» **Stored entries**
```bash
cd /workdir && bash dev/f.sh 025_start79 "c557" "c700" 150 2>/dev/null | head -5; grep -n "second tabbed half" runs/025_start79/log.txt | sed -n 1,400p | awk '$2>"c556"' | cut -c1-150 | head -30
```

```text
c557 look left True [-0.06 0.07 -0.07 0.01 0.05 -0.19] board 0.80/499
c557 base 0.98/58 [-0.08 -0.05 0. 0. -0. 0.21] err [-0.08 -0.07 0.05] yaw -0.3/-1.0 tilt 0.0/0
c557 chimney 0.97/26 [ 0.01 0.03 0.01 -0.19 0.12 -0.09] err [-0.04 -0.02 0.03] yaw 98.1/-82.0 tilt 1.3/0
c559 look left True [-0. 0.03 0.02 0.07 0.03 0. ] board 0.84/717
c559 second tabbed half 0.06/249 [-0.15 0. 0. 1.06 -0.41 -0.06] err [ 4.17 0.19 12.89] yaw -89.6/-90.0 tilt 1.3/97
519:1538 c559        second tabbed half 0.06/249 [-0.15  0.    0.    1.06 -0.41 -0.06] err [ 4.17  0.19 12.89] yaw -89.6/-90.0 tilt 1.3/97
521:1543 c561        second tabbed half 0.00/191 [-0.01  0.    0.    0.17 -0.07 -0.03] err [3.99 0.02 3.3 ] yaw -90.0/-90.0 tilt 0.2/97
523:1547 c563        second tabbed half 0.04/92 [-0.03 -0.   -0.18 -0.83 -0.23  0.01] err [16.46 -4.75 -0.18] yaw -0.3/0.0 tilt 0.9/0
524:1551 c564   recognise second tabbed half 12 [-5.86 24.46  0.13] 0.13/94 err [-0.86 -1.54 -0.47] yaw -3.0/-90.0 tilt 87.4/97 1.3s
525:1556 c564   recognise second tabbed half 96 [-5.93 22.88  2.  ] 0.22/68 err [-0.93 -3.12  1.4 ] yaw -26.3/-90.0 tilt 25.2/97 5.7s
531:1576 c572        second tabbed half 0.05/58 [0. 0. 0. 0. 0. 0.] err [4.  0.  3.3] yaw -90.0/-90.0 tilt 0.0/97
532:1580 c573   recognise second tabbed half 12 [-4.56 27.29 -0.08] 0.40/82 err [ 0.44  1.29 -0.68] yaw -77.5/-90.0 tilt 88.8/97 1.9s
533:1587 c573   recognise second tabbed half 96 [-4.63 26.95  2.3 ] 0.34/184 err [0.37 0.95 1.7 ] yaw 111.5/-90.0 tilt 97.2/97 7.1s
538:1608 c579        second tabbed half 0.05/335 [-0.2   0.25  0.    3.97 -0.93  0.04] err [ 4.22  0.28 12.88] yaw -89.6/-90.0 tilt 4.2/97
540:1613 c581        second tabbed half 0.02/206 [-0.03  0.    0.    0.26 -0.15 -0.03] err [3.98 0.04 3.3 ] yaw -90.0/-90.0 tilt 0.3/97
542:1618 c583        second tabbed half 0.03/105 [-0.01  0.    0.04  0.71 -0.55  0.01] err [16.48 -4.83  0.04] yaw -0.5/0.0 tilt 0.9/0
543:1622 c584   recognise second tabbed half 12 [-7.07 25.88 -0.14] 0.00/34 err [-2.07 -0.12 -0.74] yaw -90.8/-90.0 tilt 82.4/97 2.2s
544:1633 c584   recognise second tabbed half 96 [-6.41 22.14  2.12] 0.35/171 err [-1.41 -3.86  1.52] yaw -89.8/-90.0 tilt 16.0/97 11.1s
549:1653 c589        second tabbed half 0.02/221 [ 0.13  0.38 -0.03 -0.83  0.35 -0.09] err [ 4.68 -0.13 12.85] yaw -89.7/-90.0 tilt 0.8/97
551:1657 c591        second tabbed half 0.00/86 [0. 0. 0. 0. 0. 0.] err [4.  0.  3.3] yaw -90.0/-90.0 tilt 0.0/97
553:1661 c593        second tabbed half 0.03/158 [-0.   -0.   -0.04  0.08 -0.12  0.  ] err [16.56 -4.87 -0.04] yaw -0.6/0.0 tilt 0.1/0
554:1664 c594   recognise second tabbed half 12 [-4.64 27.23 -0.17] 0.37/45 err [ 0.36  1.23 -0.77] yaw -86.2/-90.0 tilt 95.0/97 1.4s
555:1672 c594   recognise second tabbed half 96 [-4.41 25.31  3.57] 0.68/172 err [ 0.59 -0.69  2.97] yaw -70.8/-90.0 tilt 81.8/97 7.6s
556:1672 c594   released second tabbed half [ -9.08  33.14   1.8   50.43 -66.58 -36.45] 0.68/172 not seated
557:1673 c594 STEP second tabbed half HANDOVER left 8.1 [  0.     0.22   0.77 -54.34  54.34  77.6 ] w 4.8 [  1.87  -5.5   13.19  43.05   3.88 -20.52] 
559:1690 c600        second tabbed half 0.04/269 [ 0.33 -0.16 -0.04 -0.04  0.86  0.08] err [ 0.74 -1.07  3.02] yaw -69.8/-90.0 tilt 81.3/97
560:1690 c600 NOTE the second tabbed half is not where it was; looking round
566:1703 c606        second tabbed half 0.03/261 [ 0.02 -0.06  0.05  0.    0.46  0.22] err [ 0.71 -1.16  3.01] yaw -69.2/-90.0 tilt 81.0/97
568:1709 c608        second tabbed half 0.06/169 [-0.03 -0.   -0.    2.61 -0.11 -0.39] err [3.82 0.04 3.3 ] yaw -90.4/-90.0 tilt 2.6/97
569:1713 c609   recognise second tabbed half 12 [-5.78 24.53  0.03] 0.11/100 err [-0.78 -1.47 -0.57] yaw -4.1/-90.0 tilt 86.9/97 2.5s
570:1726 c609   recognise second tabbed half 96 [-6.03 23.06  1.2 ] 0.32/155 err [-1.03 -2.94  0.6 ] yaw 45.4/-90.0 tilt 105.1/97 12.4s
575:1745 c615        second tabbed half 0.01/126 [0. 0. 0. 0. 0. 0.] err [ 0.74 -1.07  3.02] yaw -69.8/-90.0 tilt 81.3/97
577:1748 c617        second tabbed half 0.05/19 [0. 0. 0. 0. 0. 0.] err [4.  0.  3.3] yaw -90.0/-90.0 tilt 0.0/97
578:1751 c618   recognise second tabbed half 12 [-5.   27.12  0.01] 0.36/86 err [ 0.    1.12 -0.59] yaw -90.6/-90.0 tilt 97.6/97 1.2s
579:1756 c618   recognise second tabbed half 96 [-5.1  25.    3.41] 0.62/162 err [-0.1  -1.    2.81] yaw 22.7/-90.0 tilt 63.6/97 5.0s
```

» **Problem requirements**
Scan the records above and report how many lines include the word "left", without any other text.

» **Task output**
3